Dorrie was only one of many in our hobby that were lost. This blog is much too short to list all of these special people. I would like to memorialize them, their contributions to the rose-growing world, as well as the many hundreds of thousands of other people around the world who have lost their battles with COVID-19, with a paragraph of silence. While nothing you or I can ever do will ever bring them back, we must never forget them, and what they meant to us. If anything positive at all can ever be remotely gleaned from this past year and its problems, it is the importance of family (and our rose family) to us.

A Paragraph of Silence

 

 

Temperatures start rising only to fall again

Right on cue, a few days after that morning that we lost power, the temperatures started rising again here in Rhode Island. Before I  knew it, it was in the 50’s. I was up late again, and I was contemplating ditching the original opening that I wrote about the March Lion. But, he started whistling that all-to-familiar tone. He was not ready to lay down for the summer and give up his grasp. For now, the Lamb remains asleep.

Testing our patience and a world reopening

March is definitely a month that can test one’s patience here in New England (especially those who grow and enjoy roses). Usually, we get together with fellow rosarians from the region now. We have a fun-filled weekend full of seeing old friends, meeting new ones, and talking roses, roses, roses. But, last year (and this year) we were not able to get together. Now, with not only one, but three vaccines approved for emergency use, that will soon change.

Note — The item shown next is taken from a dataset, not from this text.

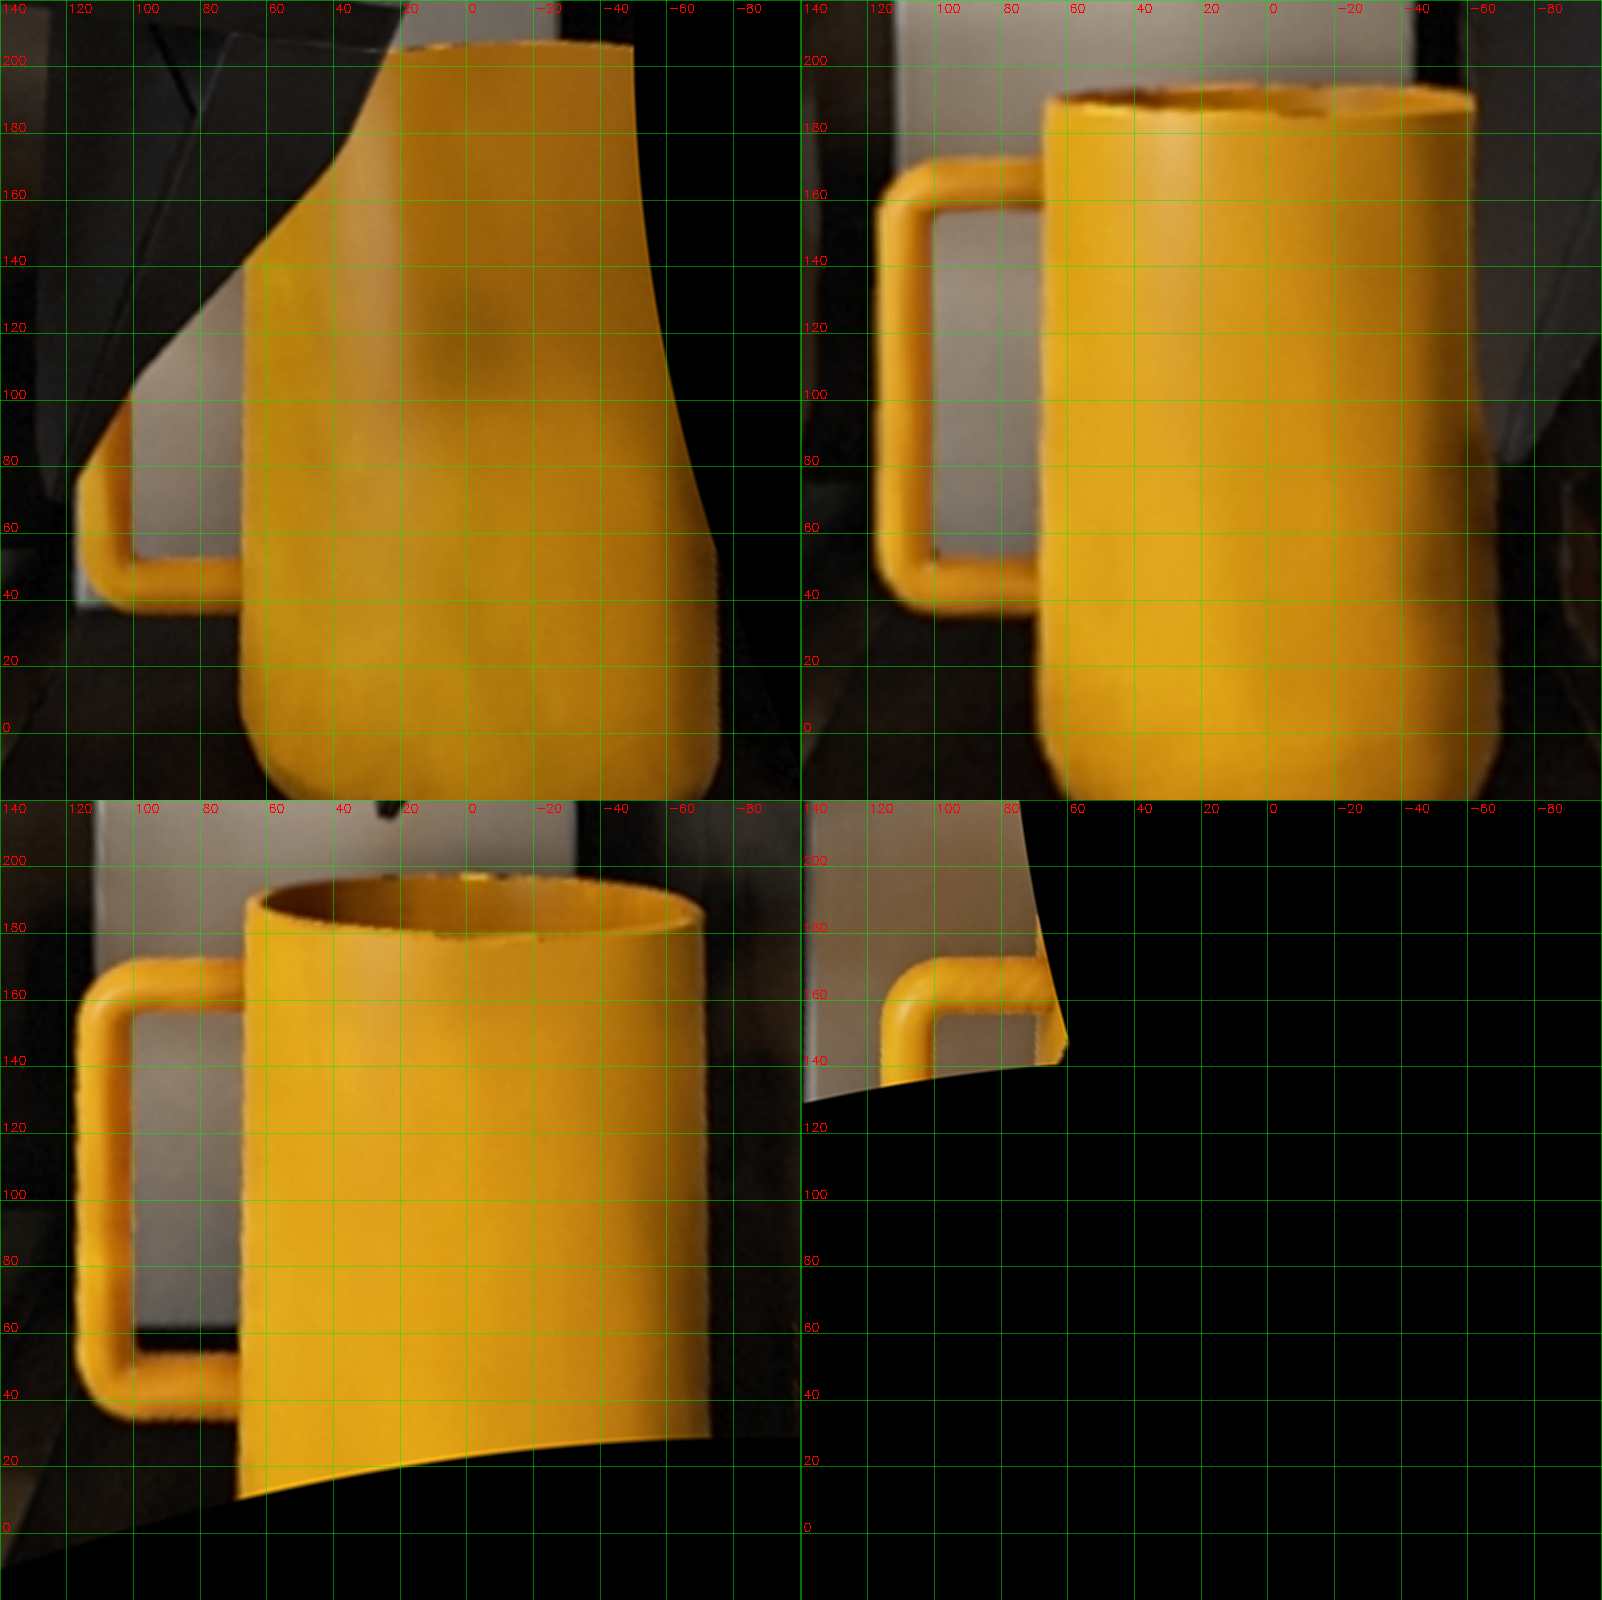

Already our Annual Yankee District Fall Rose Show and Lobsterfest three-day weekend is being planned. A delayed 80th (now 81st) Anniversary of the New England Rose Society with guest speaker, Ping Lim, is back on, and an ARS National Convention is being planned where incoming ARS President, Diane Sommers, will be installed. The social part of roses and rose societies is almost ready for its triumphant return. I’m ready to embrace it (and all of the wonderful people in it). There are new social norms being formed as I write this blog, and with any luck, these new social norms will allow our national economy to flourish once again.

Spring forward

This past weekend we sprung our clocks ahead and started Daylight Savings Time. This weekend will be our first day of spring. Not too much later our March Lamb will usher out this month, and it’ll be time again for roses. I’m ready. Are you?

Epilogue

I wrote this blog with my gold Waldorf fountain pen that I fixed a few months ago. I bring it to and from work daily, and fill it with a bright blue high impact ink made by Shaeffer. My main use for this pen is using it as a contrasting ink that will stand out on job tickets and during the editing process of books, this blog, etc. When I bought this pen, it definitely needed repair. I do like the fact that it was successfully resurrected and made useful once again. What I have been noticing lately is that the gold plating has been wearing a great deal more than I’d like. Oh well. I guess I didn’t buy it to look pretty in a box. I bought it to use, and wearing out the gold plating is part and parcel for doing just that.